Smartparent.id Mungkin Moms suka melarang anak memegang gunting. Alasannya takut tangan anak terluka. Demikian pula dengan menempel, alasannya karena perekatnya akan mengotori tangan dan baju.
Sebenarnya, menggunting dan menempel bila diarahkan dengan baik bisa digunakan sebagai sarana latihan untuk mengembangkan kemampuan motorik halus anak. Kegiatan mulai dari memegang, menggerakkan gunting, menempel kertas, mengikuti alur guntingan, adalah kegiatan yang sangat efektif untuk mengasah kemampuan motorik halus anak.

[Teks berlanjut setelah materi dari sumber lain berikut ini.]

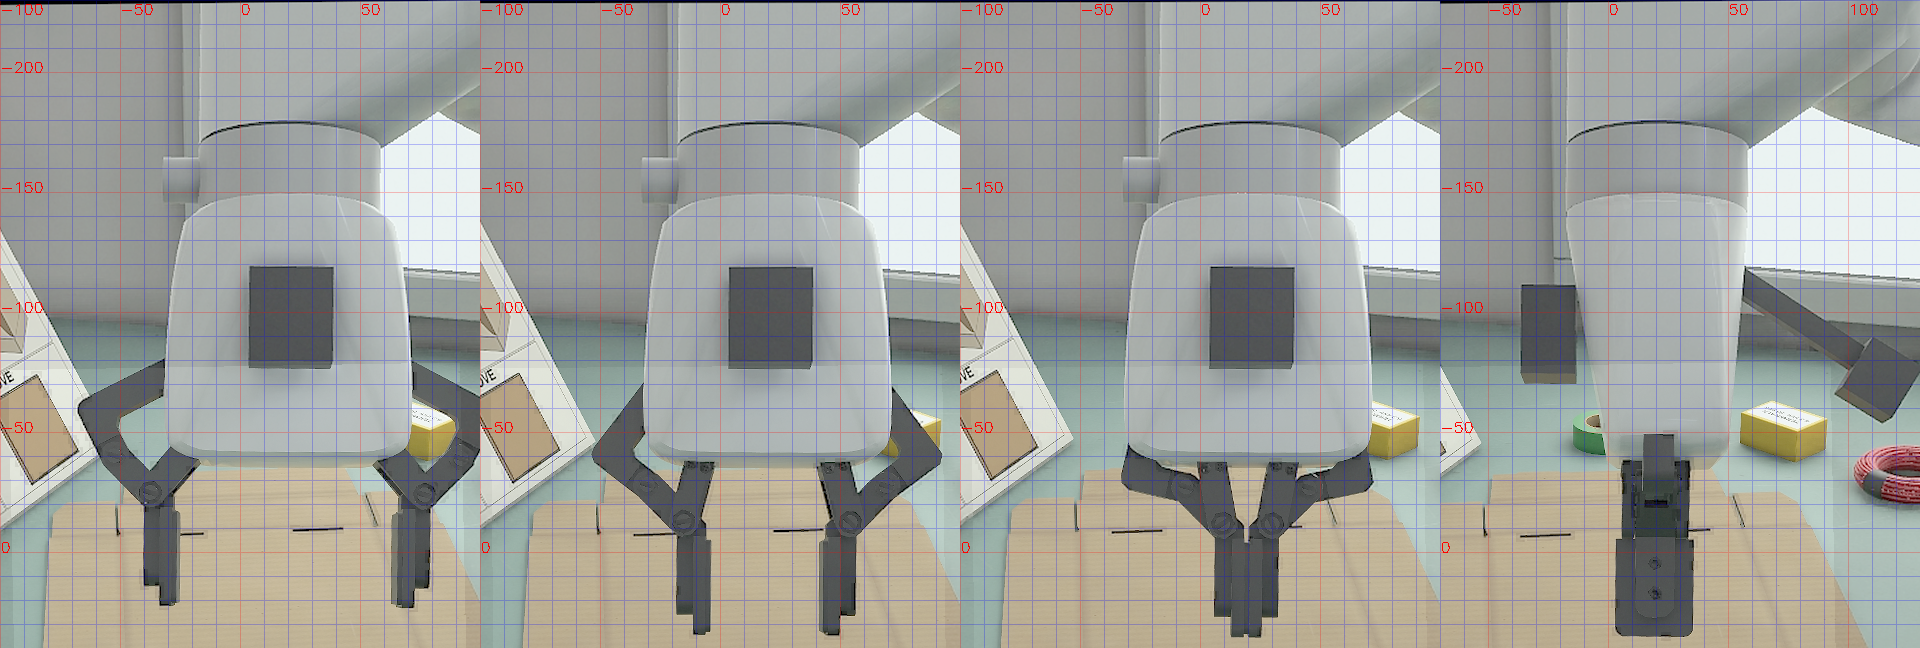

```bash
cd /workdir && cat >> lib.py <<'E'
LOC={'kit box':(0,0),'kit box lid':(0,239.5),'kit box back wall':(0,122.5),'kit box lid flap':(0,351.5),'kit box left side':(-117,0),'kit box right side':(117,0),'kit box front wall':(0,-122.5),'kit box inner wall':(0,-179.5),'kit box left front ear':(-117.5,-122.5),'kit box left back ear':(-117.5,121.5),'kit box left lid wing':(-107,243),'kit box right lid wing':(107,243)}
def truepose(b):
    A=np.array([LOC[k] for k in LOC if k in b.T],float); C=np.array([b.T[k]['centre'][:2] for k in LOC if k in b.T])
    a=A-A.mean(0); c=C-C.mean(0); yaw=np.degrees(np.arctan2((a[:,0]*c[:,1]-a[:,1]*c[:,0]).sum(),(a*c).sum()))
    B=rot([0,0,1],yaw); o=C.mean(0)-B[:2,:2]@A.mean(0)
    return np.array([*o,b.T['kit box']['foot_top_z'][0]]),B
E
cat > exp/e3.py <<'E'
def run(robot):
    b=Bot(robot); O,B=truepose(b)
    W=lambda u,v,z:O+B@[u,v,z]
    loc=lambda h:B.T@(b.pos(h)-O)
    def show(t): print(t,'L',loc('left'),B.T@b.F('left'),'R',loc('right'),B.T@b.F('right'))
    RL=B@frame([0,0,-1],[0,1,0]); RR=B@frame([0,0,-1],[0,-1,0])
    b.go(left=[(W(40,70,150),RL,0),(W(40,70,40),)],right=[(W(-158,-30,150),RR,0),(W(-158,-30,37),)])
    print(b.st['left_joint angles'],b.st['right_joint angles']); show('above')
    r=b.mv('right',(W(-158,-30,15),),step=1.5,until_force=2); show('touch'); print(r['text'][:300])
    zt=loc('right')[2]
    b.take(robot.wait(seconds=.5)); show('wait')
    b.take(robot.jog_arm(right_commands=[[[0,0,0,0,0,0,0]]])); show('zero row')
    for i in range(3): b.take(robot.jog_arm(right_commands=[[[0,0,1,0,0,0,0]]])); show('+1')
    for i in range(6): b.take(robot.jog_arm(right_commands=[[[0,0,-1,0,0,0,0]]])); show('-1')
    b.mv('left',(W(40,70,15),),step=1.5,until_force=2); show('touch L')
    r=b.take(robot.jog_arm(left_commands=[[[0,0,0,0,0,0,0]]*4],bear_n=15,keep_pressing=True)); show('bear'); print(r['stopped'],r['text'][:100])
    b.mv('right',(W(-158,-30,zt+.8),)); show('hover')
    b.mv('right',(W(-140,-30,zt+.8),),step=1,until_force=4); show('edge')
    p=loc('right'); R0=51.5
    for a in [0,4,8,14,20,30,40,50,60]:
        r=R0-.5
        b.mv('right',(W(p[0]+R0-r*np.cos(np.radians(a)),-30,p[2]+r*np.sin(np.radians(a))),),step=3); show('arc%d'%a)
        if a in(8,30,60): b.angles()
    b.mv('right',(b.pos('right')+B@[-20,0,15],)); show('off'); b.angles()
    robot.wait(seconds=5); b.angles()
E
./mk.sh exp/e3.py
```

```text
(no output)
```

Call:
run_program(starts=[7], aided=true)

Moms, tidak perlu takut anak terluka oleh gunting. Jika kita mendampinginya hal ini dapat dihindari. Lagi pula sudah ada gunting yang dibuat khusus untuk anak sehingga tidak melukai.
Demikian pula dengan menempel, anak dapat menggunakan stiker yang sudah berperekat, atau lem batang yang tinggal dioles sehingga mengotori tangan dan baju.
Baca Juga: Wah, Dedek Bayi Pintar Meniru Ya
Seru dan Pastiya Banyak Manfaat
Mengasah kemampuan motorik halus anak dengan menggunting dan menempel sudah bisa diajarkan sejak usia 2-3 tahun. Di usia ini, meskipun anak masih sulit untuk memegang gunting secara benar, namun sudah bisa dilakukan. Yang distimulasi bukan sebatas keterampilan motorik halus anak tetapi juga melatih koordinasi antara tangan dengan mata juga melatih konsentrasi anak.
Banyak sekali manfaat bila motorik halus anak distimulasi sejak dini.
- Menjadi reward tersendiri ketika anak berhasil menggunting dan menempel. Ia merasa senang, percaya diri, dan semakin termotivasi. Reward positif ini tentu sangat baik buat perkembangan anak.
- Stimulasi yang baik dengan menggunting dan menempel akan meningkatkan kemampuan motorik halusnya. Koordinasi tangan, mata, dan otak akan melatih anak bagaimana menggerak-gerakkan motorik halusnya dengan baik.
- Kelak akan mendukung kemampuan anak menulis. Sebab anak sudah terbiasa dengan gerakan-gerakan halus. Banyak, kan, di usia SD anak sangat kaku memegang pensil, kesulitan menulis, mungkin motorik halusnya ia kurang mendapat stimulasi.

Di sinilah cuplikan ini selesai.